In fact, there are models out there now where you can take a person in a mental health crisis to a separate screening and treatment center, not an emergency department, and you have the same outcomes with safety and more humane treatment. In fact, their length of stay are dramatically shorter in these — it’s called the Alameda model — outpatient centers.
How much of Dr. Gerardi’s objective is focused on what is best for psychiatric patients and how much is motiviated by helping ER docs and ER providers to get out of the (likely less profitable) business of treating mental illness.

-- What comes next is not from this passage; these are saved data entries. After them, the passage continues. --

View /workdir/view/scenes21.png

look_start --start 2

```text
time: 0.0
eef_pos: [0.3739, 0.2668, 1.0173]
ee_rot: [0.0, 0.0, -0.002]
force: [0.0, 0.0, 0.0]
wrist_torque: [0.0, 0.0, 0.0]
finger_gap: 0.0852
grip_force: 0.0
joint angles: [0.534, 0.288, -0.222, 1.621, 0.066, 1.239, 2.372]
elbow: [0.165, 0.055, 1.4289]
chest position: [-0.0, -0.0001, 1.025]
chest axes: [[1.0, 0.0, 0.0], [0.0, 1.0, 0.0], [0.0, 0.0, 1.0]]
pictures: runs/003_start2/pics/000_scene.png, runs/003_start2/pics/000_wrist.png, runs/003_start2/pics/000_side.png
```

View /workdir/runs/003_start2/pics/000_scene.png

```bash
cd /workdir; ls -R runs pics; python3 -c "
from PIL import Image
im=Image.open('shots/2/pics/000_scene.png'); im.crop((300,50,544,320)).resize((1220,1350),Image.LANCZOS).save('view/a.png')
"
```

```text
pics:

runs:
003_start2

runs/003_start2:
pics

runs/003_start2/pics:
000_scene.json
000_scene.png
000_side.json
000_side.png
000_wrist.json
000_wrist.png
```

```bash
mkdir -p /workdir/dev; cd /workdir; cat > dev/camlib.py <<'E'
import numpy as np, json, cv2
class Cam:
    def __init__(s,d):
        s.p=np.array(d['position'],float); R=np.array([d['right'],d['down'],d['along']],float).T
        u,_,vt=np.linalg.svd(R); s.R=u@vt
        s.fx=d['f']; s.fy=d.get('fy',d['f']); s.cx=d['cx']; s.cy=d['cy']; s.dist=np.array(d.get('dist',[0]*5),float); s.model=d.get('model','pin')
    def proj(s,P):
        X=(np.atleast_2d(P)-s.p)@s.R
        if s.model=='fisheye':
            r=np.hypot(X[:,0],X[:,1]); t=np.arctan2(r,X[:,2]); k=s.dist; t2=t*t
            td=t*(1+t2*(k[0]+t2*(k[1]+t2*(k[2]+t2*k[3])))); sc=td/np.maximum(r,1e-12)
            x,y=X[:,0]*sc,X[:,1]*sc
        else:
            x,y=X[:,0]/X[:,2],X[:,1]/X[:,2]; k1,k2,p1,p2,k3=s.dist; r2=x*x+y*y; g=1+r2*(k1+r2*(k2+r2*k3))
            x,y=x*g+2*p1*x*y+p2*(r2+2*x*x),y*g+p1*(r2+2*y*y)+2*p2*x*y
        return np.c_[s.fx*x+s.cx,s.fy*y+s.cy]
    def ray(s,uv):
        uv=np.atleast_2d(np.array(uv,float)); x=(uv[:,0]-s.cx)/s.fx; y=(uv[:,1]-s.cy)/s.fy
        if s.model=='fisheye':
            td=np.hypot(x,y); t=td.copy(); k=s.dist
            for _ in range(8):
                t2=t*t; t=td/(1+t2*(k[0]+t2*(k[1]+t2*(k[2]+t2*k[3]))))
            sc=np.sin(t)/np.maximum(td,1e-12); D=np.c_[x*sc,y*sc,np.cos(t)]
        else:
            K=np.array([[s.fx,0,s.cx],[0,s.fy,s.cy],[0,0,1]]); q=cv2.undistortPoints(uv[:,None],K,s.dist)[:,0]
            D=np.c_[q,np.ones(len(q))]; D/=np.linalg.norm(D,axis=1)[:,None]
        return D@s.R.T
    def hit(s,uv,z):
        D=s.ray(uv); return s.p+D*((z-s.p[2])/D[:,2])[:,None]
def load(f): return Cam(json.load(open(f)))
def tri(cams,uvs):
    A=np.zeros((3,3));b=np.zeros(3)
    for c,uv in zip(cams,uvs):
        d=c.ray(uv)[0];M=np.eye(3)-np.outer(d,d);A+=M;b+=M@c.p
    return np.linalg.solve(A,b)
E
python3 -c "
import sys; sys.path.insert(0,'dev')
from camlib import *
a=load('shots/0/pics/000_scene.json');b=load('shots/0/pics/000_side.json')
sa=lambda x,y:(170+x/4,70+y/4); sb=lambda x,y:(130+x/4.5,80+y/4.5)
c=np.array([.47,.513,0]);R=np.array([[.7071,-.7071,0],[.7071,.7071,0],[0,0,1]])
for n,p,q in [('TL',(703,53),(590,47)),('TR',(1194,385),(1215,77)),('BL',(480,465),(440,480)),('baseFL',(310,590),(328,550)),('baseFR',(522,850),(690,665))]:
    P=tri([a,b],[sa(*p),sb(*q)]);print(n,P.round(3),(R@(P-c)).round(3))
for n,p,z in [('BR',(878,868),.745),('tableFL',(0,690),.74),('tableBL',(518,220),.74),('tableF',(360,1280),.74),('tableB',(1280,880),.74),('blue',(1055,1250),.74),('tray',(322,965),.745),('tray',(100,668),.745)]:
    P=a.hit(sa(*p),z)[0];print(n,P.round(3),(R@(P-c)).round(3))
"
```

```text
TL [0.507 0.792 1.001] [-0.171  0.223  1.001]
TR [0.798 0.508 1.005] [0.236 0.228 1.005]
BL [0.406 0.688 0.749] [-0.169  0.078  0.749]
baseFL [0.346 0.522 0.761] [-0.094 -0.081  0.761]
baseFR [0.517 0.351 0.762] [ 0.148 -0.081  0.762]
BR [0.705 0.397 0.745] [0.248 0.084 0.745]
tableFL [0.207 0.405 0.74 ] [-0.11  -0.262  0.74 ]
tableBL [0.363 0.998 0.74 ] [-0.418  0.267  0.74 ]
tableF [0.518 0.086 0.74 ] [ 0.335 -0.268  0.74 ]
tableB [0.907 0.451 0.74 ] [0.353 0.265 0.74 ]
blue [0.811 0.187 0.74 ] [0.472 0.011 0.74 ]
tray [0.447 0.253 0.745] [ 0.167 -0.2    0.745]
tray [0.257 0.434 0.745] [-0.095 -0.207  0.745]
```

Monica Oss of Open Minds makes an important point, that even if the status quo is suboptimal, banning psychiatric ER boarding may not be welfare improving if there are no alternatives available to patients with serious mental illness.
My concern is that psychiatric boarding will be “banned” without formal alternatives developed for these consumers. In an era of parity and expanded health care coverage, there should be funding for these alternatives. But monitoring whether the “ban” increases rates of homelessness and incarceration is critical to assuring we don’t repeat past policy mistakes.
An interesting topic that the Healthcare Economist will be monitoring.